Im  Prozess um die spektakuläre Geiselnahme vor 15 Monaten im Rathaus von Ingolstadt wird an diesem Montag nach zehn Verhandlungstagen das Urteil verkündet. Der Angeklagte hatte zu Prozessbeginn im September gestanden, zwei Frauen und zwei Männer stundenlang als Geiseln genommen zu haben. Das Geiseldrama war am 19. August 2013 nach stundenlangem Nervenkrieg von einem Sondereinsatzkommando beendet worden. Die Polizisten befreiten die Opfer und schossen den mit einer Pistolenattrappe und einem Messer bewaffneten Täter nieder.

Opfer leidet noch heute

Einem der Opfer hatte der Angeklagte zuvor jahrelang nachgestellt. Die Frau leidet noch heute darunter, unter Tränen schilderte sie vor Gericht ihre Todesängste während der Geiselnahme. Mit der Pistole in der Hand habe der Angeklagte sie immer wieder bedroht: „Es wird ein blutiges Ende geben“, erinnerte sich die 26-Jährige vor Gericht an die Worte des Geiselnehmers. In Telefonaten mit der Polizei habe der Mann gedroht, sie zu erschießen. Die junge Frau leidet seitdem unter Schlafstörungen und ist in nervenärztlicher Behandlung.

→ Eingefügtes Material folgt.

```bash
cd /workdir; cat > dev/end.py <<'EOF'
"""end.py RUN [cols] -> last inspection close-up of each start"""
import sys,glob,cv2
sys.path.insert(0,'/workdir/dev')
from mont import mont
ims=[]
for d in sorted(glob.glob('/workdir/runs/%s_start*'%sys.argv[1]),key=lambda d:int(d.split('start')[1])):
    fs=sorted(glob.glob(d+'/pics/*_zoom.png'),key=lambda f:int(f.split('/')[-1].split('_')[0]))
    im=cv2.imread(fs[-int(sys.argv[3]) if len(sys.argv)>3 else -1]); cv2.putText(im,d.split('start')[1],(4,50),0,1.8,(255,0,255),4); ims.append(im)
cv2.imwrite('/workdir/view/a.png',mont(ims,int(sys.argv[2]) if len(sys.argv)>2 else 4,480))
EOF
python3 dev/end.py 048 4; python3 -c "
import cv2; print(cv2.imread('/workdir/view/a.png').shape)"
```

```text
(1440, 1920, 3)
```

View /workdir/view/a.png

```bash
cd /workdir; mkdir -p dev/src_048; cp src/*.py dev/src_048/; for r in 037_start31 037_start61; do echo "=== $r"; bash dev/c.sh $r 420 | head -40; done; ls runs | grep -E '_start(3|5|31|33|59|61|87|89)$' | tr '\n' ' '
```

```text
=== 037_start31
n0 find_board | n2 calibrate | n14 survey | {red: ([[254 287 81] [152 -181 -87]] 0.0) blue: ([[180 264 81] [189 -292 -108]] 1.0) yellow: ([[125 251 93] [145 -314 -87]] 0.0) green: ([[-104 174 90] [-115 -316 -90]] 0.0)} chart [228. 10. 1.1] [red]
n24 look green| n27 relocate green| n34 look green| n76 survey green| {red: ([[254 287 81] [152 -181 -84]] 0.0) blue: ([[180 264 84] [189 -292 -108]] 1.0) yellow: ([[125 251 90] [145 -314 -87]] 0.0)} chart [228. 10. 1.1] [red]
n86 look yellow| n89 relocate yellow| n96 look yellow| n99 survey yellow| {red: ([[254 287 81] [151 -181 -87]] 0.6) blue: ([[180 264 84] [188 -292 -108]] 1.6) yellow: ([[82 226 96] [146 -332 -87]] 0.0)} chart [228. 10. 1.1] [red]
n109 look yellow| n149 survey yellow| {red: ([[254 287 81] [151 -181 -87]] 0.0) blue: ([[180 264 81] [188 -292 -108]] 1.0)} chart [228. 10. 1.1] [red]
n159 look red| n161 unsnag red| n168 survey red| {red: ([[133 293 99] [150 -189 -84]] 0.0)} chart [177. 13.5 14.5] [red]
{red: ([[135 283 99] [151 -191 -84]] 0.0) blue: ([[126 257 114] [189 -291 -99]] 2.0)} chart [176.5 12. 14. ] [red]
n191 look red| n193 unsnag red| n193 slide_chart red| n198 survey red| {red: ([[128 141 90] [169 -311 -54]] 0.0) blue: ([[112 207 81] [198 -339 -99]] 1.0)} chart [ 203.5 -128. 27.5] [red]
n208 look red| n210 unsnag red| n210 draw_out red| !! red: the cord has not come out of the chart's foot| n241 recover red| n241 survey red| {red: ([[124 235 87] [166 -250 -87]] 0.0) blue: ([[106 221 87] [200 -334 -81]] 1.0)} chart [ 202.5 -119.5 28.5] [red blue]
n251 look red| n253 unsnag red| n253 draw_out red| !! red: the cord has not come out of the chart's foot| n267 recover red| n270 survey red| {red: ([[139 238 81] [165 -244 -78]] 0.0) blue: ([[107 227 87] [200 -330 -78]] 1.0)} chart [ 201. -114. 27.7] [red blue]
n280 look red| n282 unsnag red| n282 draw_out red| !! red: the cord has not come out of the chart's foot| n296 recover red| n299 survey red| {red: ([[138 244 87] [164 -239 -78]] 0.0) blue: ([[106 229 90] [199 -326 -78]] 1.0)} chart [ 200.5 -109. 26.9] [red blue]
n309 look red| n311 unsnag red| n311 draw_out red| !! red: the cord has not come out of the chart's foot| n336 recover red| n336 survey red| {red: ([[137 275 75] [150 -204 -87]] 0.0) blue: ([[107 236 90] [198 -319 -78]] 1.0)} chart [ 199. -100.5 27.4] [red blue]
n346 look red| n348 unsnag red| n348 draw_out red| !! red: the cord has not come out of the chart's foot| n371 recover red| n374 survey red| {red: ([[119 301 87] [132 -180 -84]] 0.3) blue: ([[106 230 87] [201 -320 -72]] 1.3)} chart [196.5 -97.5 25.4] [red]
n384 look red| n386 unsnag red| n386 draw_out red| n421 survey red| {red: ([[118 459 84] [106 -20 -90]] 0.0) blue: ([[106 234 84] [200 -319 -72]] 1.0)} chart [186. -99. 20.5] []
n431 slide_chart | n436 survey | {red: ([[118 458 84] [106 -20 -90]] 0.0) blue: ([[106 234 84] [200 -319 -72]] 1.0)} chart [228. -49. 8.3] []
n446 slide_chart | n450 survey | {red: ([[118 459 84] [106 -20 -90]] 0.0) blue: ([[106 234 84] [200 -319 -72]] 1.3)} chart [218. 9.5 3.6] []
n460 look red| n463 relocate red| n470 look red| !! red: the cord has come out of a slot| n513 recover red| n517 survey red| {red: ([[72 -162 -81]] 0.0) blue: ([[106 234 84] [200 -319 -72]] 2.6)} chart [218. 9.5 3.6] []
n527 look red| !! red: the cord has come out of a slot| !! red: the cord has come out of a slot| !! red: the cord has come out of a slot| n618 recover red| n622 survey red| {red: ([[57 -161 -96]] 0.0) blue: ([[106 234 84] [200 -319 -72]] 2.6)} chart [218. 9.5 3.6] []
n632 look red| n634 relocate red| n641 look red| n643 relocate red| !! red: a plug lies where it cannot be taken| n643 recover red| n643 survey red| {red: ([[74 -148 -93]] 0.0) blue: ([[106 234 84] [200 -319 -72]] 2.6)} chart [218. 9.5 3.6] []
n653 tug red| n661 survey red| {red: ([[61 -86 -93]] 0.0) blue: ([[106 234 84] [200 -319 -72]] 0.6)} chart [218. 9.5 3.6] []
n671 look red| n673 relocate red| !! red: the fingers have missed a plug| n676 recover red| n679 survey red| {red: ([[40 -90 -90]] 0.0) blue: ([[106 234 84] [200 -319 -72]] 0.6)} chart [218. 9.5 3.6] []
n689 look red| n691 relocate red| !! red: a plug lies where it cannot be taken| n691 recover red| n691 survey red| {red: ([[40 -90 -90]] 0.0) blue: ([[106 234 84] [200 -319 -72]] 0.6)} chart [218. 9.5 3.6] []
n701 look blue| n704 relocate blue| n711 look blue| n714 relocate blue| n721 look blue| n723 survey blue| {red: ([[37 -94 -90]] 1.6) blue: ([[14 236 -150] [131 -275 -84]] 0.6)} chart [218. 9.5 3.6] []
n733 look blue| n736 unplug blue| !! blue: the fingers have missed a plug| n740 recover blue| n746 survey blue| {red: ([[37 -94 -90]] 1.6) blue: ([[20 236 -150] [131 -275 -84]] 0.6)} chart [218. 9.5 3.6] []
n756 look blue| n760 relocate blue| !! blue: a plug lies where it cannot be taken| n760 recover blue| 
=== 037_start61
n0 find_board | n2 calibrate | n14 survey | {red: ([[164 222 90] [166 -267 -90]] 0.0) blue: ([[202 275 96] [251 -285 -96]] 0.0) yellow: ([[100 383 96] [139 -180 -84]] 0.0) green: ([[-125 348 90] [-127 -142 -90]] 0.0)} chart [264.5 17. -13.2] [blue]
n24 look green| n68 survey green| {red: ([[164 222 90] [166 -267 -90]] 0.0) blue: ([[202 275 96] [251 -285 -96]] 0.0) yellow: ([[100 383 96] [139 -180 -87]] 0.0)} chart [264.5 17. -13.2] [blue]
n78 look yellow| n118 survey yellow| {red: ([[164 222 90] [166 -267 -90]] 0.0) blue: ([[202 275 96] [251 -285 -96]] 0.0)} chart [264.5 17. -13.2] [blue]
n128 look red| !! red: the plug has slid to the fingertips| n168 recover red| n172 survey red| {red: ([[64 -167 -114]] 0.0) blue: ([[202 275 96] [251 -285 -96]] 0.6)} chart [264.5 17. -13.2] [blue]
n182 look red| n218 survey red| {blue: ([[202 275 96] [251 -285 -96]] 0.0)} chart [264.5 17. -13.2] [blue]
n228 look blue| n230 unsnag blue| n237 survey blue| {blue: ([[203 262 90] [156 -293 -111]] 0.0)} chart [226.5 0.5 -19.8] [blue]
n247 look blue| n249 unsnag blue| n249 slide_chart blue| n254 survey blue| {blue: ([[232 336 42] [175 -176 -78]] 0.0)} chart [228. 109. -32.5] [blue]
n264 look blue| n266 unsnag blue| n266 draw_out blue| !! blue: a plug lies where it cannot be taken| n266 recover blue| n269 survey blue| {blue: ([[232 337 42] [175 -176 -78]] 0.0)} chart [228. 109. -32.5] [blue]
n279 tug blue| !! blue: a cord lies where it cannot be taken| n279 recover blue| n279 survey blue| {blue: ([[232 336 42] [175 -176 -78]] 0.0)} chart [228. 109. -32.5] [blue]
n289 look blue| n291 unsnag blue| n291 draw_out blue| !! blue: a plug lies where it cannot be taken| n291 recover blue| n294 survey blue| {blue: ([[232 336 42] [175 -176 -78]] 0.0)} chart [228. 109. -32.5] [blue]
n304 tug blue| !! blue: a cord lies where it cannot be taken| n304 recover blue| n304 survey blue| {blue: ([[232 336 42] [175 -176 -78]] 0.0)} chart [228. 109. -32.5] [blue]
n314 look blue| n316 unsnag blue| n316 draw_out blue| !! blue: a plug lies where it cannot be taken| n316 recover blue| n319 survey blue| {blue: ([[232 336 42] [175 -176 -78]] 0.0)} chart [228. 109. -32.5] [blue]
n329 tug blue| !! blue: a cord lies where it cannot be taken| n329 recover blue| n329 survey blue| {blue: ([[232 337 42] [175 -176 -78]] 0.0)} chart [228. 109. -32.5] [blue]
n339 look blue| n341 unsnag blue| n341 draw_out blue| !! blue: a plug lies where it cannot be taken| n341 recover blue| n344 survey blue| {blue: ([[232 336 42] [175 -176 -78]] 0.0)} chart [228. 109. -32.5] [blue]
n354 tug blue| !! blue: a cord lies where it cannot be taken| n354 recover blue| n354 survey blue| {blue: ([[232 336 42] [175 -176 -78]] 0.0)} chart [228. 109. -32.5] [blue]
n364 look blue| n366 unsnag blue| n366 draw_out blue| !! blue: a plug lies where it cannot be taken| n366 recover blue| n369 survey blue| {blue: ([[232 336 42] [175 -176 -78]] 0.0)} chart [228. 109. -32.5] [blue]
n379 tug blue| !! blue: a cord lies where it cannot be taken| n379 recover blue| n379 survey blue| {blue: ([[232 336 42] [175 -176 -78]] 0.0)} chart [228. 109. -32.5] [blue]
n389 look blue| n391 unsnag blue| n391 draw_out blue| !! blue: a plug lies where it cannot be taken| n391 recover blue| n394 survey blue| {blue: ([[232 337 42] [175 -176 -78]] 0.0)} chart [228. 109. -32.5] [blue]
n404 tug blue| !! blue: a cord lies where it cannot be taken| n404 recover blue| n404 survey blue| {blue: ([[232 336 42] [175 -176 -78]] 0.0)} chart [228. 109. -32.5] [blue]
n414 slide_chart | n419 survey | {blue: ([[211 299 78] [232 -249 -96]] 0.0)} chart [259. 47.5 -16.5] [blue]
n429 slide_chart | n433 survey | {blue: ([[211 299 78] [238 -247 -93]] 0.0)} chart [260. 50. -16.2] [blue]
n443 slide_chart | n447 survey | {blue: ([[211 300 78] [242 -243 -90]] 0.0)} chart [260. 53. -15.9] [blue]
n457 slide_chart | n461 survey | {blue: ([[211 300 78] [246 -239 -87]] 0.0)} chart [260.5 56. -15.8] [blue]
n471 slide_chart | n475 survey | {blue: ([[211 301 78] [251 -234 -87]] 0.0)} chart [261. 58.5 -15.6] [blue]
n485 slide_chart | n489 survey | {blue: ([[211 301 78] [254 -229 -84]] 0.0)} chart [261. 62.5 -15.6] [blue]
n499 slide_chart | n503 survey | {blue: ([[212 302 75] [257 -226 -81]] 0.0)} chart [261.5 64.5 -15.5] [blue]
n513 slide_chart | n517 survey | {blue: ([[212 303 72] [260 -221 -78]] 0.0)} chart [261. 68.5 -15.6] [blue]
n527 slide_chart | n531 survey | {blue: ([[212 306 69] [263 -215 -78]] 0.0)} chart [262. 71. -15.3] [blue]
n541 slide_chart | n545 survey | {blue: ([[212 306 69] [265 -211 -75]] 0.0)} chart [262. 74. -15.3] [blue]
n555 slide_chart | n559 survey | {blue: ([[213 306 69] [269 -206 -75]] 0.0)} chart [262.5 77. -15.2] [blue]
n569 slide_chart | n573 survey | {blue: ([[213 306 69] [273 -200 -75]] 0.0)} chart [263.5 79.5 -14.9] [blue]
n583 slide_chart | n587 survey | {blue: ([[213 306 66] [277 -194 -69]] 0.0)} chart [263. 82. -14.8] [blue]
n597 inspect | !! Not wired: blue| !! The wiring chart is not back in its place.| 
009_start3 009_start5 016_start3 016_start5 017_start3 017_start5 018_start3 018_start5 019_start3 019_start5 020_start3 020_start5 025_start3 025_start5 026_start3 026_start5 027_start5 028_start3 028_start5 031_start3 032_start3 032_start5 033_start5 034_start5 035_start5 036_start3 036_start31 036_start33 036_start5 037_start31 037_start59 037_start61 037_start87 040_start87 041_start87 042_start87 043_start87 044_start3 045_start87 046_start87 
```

Auch der 3. Bürgermeister von Ingolstadt, Sepp Mißlbeck, schilderte als eine der vier Geiseln die dramatischen Stunden von damals. „Alter Mann, du bist der erste, der eine Kugel in den Kopf bekommt“, habe der Angeklagte ihm gesagt. Er sei um Deeskalation bemüht gewesen, sagte Mißlbeck. „Ich habe versucht, den ruhigen älteren Herren zu spielen.“ Noch vor dem SEK-Einsatz ließ der Geiselnehmer den Bürgermeister und eine der beiden Frauen gehen.

Angeklagter stammt aus einer zerrütteten Familie

Als Tatmotiv des Geiselnehmers gilt, dass der 25-Jährigen über ein Hausverbot im Rathaus verärgert war. Er drei Wochen vor der Geiselnahme wegen Stalkings, Hausfriedensbruchs, Beleidigung und Körperverletzung zu einer Bewährungsstrafe von 20 Monaten verurteilt worden.

Erst am letzten Verhandlungstag des Geiselnahme-Prozesses brach der Angeklagte sein Schweigen zu den Tatvorwürfen. Er sei damals mit dem Vorsatz ins Rathaus gekommen, ein Entschuldigungsschreiben für ihm von Behörden angeblich zugefügtes Unrecht einzufordern. Er schilderte seine schwierige Kindheit in einer zerrütteten Familie. Vom eigenen Vater sei er sexuell missbraucht worden, sagte er vor dem Landgericht Ingolstadt aus. Seine Gemütslage vor der Geiselnahme beschrieb er so: „Ich bin reinmarschiert, habe geblufft, gepokert und verloren.“

Angeklagter fordert höhere Strafe als sein Anwalt

Der Staatsanwalt beantragte im Geiselnahme-Prozess am Montag zehneinhalb Jahre Haft , die Verteidigung plädierte auf sechseinhalb Jahre. Der Geiselnehmer selbst ergriff am Ende noch einmal das Wort. Überraschenderweise schlug er mit sieben Jahren Gefängnis eine höhere Strafe als sein Verteidiger vor. Da Gutachter dem Angeklagten bei überdurchschnittlicher Intelligenz eine „dissoziale Persönlichkeitsstörung“ bescheinigten, ist es durchaus möglich, dass das Gericht den Geiselnehmer nicht ins Gefängnis, sondern in eine Nervenklinik schickt. Der Angeklagte selbst hofft nicht darauf: Er wolle nicht in die geschlossene Abteilung einer psychiatrischen Klinik eingewiesen werden, bat er.